Hong Kong stocks trade near 2-year low on lockdown concerns, Alibaba downgrades while Russia sanctions inflict pain
- Hong Kong logged more than 34,000 Covid-19 cases on Monday, straining medical facilities and stoking citywide lockdown risks
- Fallout from sanctions on Russia widens in financial markets as investors seek protection from sell-off
Hong Kong stocks extended a decline from near a two-year low as risk aversion heightened amid concerns about citywide lockdown as Covid-19 cases surged.
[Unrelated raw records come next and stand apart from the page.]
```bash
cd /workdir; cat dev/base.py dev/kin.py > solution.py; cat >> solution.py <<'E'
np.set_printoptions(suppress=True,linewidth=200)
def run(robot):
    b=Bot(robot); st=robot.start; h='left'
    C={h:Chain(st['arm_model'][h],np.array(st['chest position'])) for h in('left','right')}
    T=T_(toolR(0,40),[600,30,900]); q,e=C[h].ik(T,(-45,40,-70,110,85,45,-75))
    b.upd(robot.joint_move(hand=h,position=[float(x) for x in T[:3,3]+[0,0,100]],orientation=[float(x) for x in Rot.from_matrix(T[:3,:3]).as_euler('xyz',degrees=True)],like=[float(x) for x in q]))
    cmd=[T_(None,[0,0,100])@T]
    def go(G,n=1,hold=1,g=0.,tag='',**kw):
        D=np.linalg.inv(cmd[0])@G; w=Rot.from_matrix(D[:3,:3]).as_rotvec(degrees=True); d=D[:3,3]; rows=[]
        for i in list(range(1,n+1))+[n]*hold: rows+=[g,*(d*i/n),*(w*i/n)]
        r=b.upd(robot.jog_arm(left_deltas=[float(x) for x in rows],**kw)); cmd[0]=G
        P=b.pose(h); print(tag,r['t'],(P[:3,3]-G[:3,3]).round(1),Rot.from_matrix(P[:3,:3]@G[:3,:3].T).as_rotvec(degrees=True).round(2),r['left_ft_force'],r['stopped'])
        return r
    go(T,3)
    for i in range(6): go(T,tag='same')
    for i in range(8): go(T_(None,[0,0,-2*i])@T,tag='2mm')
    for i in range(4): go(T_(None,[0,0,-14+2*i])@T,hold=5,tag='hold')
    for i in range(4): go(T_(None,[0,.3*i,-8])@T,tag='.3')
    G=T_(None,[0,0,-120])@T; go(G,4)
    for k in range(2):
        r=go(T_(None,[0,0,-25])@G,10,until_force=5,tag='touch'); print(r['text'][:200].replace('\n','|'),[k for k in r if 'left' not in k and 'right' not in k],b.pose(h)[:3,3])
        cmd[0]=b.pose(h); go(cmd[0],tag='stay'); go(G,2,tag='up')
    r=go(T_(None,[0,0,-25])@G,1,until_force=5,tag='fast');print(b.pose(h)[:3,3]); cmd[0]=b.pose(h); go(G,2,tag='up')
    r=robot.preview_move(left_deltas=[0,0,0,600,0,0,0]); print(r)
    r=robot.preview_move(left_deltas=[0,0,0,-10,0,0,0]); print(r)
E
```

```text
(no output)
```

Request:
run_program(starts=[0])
Sanctions against Russia widened following its invasion of Ukraine.
The Hang Seng Index dropped 0.1 per cent to 22,694.85 at the local noon trading break as market volatility reached a four-month high. Alibaba Group Holding slipped to a record low, limiting the Tech Index to 0.2 per cent gain. The Shanghai Composite Index rose 0.3 per cent after a report showed manufacturing grew last month.
Alibaba tumbled 1.3 per cent while CLP Holdings lost at least 2.5 per cent after earnings n 2021 trailed analysts’ projection. CSPC Pharmaceutical also dragged the market lower with more than 2 per cent setback.
Hong Kong logged more than 34,000 cases on Monday, overwhelming isolation and hospital facilities. The government will impose a large-scale lockdown and conduct Covid-19 mass testing next month to fight the fifth wave, the Post reported on Tuesday.
Hong Kong’s benchmark stock index tumbled 4.6 per cent in February, the most since a 7.5 per cent slump in November. The retreat erased US$259 billion from the market, and overturned the 1.7 per cent gain in January.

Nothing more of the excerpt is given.